A PILOT STUDY ON FRACTURE DETECTION USING VIBRATION FREQUENCY ANALYSIS DURING POWERED IMPACTION OF TOTAL HIP ARTHROPLASTY

International Society for Technology in Arthroplasty (ISTA) 31st Annual Congress, London, England, October 2018. Part 1.



Abstract

Introduction

In cementless THA the incidence of intraoperative fracture has been reported to be as high 28% [1]. To mitigate these surgical complications, investigators have explored vibro-acoustic techniques for identifying fracture [2–5]. These methods, however, must be simple, efficient, and robust as well as integrate with workflow and sterility. Early work suggests an energy-based method using inexpensive sensors can detect fracture and appears robust to variability in striking conditions [4–5]. The orthopaedic community is also considering powered impaction as another way to minimize the risk of fracture [6– 8], yet the authors are unaware of attempts to provide sensor feedback perhaps due to challenges from the noise and vibrations generated during powered impaction. Therefore, this study tests the hypothesis that vibration frequency analysis from an accelerometer mounted on a powered impactor coupled to a seated femoral broach can be used to distinguish between intact and fractured bone states.

Methods

Two femoral Sawbones (Sawbones AB Europe, SKU 1121) were prepared using standard surgical technique up to a size 4 broach (Summit, Depuy Synthes). One sawbone remained intact, while a calcar fracture approximately 40mm in length was introduced into the other sawbone. Broaching was performed with a commercially available pneumatic broaching system (Woodpecker) for approximately 4 secs per test (40 impactions/sec) with hand-held support. Tests were repeated 3 times for fractured and intact groups as well as a ‘control’ condition with the broach handle in mid-air (ie not inserted into the sawbone).

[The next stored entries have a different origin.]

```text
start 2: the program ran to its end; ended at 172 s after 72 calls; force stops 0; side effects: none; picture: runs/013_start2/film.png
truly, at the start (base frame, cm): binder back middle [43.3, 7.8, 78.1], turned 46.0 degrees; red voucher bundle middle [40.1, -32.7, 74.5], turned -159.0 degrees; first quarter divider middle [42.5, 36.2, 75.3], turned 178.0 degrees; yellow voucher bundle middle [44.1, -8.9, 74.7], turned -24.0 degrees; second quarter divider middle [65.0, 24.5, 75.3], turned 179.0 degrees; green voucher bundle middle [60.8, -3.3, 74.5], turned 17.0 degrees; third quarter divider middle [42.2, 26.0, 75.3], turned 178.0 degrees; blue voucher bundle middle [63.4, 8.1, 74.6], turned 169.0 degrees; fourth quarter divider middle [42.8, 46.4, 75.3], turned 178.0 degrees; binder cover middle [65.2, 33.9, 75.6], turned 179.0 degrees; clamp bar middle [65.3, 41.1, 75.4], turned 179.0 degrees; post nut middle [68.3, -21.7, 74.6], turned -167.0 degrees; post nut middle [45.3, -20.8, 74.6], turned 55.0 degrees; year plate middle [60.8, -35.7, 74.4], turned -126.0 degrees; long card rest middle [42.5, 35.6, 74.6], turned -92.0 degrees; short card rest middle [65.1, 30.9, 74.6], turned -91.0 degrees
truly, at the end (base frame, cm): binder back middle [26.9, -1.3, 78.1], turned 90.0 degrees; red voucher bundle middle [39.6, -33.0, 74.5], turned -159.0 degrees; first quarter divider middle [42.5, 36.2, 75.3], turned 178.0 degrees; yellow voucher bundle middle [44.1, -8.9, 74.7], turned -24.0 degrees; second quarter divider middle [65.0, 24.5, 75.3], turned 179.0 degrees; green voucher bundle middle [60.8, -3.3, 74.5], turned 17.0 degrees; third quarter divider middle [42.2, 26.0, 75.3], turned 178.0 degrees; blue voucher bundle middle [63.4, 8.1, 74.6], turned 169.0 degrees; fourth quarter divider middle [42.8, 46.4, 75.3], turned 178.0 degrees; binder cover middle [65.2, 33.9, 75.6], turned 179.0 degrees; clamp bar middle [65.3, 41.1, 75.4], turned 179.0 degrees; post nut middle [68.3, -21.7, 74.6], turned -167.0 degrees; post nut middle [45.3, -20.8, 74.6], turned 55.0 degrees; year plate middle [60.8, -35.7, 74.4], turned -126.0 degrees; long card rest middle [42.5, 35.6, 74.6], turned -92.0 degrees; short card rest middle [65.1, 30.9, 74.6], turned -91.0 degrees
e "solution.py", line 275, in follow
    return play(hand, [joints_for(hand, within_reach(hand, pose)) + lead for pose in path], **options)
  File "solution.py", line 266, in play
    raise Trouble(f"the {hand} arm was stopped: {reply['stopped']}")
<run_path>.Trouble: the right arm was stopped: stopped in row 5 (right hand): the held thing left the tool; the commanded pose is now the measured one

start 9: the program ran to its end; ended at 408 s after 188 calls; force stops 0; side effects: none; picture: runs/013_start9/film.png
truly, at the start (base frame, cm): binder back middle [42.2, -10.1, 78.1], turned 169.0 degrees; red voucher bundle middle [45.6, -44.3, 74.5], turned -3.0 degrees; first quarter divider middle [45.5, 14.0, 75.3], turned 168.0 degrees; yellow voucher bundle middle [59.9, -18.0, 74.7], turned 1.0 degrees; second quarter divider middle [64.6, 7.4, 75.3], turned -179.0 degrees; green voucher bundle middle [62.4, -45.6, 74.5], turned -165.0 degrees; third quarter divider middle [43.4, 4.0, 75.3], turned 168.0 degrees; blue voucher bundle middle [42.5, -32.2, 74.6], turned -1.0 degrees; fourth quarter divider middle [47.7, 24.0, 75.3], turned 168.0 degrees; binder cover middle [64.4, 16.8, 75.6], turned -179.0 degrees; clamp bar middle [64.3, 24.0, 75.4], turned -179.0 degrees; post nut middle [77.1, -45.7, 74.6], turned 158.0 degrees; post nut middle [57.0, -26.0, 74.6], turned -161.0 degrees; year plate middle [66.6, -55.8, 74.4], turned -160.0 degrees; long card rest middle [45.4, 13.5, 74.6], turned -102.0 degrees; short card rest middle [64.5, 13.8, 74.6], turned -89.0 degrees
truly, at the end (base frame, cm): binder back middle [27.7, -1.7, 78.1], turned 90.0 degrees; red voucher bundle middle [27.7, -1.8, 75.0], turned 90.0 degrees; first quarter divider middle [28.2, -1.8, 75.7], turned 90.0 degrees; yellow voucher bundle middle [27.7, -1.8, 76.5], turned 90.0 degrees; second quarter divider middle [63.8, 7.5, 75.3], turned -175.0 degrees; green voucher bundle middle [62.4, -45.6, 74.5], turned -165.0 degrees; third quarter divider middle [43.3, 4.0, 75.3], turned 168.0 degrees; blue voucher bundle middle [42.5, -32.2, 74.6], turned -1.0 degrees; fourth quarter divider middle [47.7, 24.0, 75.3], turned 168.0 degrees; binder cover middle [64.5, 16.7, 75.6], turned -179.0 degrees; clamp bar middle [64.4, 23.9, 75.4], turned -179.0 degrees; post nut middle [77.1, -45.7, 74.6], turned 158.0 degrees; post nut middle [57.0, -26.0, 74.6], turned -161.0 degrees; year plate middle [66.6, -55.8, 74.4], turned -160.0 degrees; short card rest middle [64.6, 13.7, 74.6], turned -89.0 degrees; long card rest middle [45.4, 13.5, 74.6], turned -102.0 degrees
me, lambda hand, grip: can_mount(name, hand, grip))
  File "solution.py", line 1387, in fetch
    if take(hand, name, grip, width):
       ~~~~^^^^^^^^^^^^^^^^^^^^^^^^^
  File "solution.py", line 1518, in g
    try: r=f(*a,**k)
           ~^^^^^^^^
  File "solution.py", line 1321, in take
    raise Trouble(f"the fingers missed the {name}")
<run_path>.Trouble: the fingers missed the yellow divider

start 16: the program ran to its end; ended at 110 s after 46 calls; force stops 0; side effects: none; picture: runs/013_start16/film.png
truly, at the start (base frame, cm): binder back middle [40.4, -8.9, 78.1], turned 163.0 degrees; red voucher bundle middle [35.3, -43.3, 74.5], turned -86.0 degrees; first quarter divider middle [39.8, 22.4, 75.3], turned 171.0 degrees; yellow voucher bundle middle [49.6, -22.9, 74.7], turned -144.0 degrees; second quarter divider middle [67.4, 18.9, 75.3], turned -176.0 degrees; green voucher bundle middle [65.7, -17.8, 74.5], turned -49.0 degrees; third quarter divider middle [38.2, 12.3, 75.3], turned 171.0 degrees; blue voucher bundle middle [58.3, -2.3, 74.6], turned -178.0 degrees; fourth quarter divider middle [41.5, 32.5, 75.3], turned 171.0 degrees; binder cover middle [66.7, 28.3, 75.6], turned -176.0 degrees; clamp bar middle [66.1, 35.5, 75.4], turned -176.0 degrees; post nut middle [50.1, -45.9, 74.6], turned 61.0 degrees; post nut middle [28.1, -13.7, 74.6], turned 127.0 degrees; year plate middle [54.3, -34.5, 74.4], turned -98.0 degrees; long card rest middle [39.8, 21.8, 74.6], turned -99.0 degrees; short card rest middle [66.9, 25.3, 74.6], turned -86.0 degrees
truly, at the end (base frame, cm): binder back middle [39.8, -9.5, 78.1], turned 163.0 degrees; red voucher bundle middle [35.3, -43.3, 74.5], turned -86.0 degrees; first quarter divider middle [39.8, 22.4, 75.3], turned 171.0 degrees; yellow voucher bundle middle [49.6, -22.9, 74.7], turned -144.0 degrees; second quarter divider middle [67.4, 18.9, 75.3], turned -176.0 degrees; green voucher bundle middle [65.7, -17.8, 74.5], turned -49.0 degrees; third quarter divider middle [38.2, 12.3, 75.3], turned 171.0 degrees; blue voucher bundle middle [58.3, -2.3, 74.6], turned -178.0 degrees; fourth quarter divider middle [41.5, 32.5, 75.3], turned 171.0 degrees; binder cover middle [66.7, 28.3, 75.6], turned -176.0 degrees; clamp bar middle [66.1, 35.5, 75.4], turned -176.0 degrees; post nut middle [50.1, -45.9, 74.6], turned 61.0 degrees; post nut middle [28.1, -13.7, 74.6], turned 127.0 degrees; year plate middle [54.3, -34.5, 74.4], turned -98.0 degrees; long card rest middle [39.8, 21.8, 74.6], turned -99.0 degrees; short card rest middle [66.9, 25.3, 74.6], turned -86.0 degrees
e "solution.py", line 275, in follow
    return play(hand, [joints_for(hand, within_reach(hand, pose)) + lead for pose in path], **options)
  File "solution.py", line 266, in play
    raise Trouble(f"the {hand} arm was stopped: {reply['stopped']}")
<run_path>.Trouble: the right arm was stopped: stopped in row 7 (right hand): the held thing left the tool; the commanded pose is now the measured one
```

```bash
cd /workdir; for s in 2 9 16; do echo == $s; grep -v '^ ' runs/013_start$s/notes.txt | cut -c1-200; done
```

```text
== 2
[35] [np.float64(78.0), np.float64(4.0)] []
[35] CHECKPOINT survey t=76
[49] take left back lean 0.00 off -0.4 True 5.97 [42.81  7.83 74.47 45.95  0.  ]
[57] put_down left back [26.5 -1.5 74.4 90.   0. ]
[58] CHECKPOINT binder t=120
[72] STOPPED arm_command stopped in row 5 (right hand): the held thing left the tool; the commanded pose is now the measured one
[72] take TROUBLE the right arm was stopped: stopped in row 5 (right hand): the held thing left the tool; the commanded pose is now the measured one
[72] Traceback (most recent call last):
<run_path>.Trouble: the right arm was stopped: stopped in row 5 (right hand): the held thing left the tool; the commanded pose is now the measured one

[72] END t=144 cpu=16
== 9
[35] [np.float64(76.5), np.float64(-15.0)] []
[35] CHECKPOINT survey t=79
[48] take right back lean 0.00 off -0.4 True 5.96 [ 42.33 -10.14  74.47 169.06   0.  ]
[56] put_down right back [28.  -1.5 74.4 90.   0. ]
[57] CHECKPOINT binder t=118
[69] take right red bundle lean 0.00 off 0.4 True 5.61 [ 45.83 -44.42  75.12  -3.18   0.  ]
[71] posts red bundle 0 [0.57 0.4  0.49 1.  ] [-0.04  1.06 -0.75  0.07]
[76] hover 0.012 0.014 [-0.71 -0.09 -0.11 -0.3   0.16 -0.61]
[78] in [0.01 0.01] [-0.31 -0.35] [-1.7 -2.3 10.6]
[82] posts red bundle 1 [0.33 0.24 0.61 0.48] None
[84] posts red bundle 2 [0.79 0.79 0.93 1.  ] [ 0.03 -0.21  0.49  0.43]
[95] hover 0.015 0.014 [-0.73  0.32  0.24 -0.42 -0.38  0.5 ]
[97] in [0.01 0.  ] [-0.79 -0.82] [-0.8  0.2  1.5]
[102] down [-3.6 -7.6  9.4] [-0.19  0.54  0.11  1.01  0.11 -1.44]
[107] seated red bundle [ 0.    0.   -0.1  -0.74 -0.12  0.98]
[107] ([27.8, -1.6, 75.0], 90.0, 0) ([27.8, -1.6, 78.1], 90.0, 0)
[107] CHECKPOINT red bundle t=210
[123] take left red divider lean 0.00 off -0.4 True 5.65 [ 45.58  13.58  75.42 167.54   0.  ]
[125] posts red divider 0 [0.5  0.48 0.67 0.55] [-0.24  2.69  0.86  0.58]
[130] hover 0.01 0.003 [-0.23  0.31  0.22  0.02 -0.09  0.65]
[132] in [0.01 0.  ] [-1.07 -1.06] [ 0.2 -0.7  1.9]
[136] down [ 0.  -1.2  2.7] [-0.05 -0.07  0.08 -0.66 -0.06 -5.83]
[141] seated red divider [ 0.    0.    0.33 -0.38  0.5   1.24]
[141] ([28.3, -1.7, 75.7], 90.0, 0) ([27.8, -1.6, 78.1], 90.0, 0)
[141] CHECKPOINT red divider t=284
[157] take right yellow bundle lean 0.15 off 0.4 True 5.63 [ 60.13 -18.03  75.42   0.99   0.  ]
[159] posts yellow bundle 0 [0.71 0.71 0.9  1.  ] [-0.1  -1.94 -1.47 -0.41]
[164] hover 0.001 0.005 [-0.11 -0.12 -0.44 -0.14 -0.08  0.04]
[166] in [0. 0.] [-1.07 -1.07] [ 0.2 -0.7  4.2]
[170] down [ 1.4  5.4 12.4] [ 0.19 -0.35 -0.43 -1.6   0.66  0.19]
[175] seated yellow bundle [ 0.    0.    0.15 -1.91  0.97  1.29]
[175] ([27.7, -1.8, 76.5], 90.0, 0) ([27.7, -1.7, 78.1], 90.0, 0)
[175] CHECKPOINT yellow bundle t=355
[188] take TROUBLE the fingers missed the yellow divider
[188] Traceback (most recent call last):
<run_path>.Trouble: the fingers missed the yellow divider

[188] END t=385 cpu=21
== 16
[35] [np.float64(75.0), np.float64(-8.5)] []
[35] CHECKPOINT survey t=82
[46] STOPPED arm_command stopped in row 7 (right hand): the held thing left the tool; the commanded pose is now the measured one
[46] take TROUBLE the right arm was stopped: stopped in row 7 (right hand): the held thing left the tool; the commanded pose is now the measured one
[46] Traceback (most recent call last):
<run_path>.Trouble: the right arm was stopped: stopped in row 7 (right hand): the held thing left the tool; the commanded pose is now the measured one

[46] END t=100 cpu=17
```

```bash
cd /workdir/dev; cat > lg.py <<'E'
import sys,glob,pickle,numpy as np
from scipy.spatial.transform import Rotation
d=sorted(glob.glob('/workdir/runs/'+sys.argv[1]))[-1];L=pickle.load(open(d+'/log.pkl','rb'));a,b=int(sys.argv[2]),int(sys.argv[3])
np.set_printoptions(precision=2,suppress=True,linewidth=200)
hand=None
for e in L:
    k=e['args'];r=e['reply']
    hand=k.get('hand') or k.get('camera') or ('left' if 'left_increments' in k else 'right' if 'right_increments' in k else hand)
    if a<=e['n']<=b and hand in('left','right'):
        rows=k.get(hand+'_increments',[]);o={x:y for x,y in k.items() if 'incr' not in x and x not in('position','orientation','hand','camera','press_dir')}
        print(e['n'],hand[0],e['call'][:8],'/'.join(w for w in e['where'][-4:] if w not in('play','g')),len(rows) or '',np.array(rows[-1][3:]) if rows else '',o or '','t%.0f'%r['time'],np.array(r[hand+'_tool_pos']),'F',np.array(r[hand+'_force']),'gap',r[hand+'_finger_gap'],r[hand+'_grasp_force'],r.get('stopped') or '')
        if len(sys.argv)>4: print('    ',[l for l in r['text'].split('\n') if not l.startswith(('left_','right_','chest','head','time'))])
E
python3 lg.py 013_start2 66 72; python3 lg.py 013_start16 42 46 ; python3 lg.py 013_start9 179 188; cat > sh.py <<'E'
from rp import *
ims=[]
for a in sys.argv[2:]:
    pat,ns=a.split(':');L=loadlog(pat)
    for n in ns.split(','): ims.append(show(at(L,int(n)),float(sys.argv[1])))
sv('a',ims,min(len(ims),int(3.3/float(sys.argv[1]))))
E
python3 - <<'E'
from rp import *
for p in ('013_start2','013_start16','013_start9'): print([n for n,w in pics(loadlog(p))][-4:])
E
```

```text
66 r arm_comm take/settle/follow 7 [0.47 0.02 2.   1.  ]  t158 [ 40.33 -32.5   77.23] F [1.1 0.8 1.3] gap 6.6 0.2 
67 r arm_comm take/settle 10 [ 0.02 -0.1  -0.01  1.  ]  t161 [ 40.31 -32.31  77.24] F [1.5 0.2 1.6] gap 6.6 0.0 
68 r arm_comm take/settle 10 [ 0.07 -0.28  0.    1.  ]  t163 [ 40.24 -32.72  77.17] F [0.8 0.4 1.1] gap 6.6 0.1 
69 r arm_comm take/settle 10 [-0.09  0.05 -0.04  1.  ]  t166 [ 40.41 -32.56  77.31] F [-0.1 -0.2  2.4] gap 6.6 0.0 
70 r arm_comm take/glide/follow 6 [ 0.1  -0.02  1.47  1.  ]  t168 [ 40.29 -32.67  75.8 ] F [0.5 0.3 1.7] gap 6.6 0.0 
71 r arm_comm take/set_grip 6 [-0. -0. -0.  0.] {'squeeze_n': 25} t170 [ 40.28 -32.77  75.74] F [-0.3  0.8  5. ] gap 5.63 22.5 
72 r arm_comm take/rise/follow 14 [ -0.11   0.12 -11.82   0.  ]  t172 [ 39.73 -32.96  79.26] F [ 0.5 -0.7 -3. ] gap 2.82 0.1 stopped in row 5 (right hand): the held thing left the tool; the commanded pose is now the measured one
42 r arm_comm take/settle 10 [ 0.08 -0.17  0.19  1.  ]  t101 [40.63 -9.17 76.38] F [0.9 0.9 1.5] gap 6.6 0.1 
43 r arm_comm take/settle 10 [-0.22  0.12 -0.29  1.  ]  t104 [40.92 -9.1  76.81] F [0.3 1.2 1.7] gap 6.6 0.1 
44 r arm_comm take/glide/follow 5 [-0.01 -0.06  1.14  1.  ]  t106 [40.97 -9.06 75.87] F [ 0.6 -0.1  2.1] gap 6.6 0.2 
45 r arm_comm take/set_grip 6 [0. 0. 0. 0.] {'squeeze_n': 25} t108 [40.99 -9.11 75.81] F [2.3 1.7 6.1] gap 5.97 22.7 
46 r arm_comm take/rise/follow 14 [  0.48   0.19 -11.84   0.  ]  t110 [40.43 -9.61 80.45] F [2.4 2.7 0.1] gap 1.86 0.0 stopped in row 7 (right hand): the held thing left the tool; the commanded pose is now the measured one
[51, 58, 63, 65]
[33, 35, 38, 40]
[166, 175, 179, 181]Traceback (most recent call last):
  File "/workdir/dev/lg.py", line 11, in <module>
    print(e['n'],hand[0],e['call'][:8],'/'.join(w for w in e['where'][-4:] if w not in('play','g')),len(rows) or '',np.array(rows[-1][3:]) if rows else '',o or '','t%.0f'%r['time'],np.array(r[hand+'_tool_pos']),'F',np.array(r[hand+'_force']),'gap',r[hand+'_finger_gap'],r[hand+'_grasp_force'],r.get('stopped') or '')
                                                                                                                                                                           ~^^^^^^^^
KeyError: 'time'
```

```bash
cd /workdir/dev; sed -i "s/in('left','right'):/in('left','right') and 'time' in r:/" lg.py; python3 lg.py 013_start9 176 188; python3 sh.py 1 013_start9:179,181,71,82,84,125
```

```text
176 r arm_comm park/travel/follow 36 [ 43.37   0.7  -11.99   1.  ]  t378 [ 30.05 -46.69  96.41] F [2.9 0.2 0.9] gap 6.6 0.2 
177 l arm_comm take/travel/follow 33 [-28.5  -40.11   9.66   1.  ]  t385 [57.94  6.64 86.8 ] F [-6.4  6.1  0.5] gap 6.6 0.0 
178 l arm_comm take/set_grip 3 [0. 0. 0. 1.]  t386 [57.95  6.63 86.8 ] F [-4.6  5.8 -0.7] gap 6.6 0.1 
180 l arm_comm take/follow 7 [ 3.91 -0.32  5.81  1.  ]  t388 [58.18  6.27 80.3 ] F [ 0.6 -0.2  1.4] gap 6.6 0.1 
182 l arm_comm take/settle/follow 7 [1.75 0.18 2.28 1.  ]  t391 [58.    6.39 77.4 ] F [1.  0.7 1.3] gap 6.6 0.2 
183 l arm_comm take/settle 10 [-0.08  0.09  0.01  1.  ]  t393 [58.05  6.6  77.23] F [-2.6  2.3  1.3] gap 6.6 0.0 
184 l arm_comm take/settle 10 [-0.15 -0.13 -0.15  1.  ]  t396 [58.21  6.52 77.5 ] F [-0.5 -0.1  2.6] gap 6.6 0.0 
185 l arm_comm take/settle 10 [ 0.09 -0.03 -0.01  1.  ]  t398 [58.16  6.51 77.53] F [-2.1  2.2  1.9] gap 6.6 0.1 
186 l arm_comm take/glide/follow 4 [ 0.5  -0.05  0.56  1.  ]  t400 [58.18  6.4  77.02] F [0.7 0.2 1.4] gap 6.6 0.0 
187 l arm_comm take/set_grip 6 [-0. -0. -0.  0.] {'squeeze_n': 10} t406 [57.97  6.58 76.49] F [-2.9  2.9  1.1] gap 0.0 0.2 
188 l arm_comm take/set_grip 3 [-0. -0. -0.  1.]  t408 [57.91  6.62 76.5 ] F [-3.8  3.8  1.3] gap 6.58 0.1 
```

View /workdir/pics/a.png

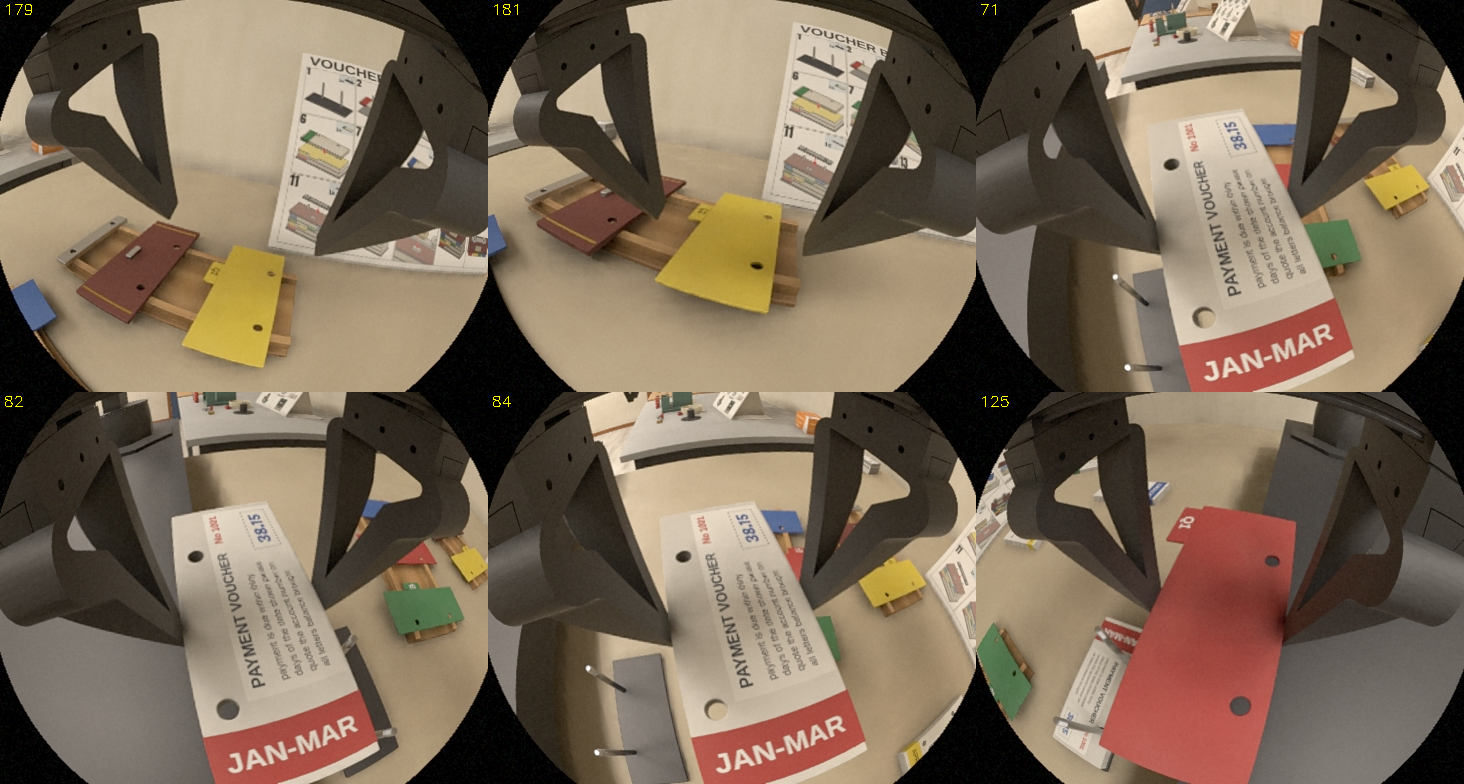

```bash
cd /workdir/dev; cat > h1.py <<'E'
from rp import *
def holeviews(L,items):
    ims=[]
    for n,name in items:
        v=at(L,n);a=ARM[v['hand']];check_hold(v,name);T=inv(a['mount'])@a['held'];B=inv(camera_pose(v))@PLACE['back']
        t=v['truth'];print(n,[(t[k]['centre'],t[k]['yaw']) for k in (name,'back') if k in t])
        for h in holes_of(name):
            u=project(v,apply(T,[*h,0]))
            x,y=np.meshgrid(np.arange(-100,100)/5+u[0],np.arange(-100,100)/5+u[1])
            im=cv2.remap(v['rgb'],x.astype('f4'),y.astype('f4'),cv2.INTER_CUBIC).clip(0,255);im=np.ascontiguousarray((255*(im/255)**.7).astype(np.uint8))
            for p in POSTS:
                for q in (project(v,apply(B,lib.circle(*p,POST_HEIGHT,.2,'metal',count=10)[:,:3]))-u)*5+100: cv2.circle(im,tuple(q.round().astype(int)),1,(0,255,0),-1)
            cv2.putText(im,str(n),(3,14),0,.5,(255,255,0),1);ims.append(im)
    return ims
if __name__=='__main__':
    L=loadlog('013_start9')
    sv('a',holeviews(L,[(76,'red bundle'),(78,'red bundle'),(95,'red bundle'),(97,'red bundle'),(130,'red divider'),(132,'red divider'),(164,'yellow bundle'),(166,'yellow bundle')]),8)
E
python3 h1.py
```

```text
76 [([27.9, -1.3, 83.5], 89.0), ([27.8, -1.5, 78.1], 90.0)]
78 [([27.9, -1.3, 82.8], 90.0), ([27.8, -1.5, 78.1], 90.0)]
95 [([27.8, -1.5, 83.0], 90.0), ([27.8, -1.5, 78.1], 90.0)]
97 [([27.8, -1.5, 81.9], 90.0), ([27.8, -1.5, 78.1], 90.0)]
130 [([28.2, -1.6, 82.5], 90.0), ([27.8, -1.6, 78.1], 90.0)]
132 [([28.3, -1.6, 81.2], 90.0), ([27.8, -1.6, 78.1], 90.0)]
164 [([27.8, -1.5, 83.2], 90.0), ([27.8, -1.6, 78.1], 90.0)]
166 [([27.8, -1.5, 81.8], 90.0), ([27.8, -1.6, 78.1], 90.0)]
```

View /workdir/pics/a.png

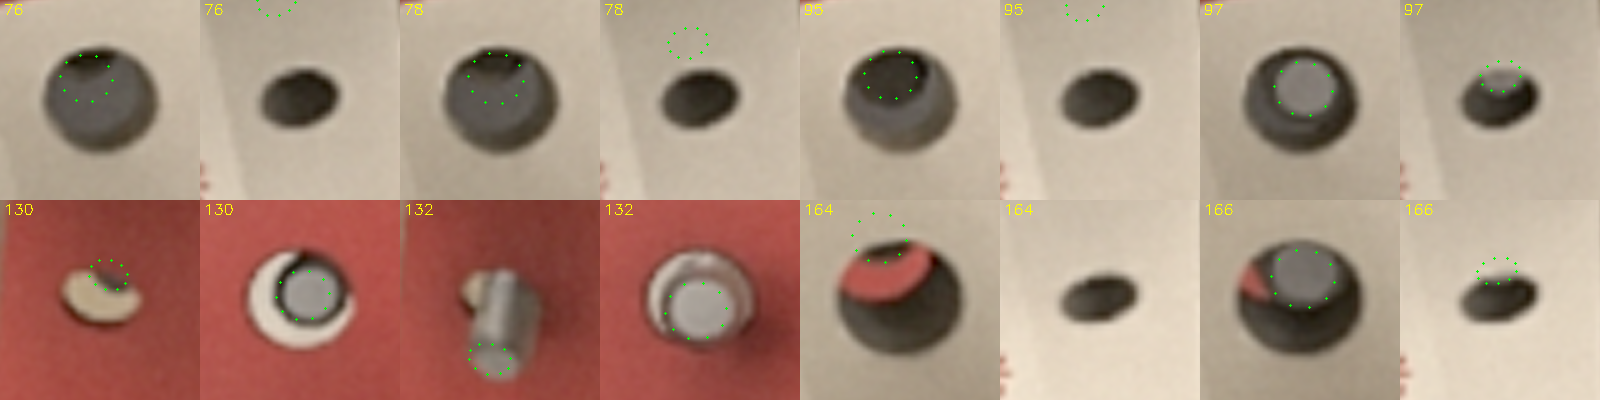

Two accelerometers (PCB M353B18) positioned on the femoral condyle and the Woodpecker impactor captured vibration data from bone-broach-impactor system (Fig1).

Frequency analysis from impaction strikes were postprocessed (Labview). A spectrogram and area under FFT (AUFFT) [4] were analysed for comparisons between fractured and intact bone groups using a nested ANOVA.

Results

Vibration frequency patterns between respective groups were best observed using an accelerometer positioned on the impaction device rather than on a sawbone (fig1). Qualitative assessment revealed that spectrograms showed no obvious difference for characteristic vibration frequencies between intact and fractured bone groups. A frequency signal at approximately 10kHz was absent for control impactions but present with bone impactions (Fig2). Quantitative assessment revealed AU-FFT was noticeably higher for intact bone groups than fractured bone groups for sampled impactions using a nested experimental design for statistics (p=0.11).

Discussion

Our pilot study demonstrates that application of powered impaction combined with vibration frequency analysis has the potential to distinguish between an intact and fractured sawbone in a way that minimises instrumentation footprint and complexity of workflow in OR with a new generation of impaction device targeted at reducing and detecting bone fractures. Further investigation should validate these methods by evaluating the variation with sawbones and simulated bone fractures.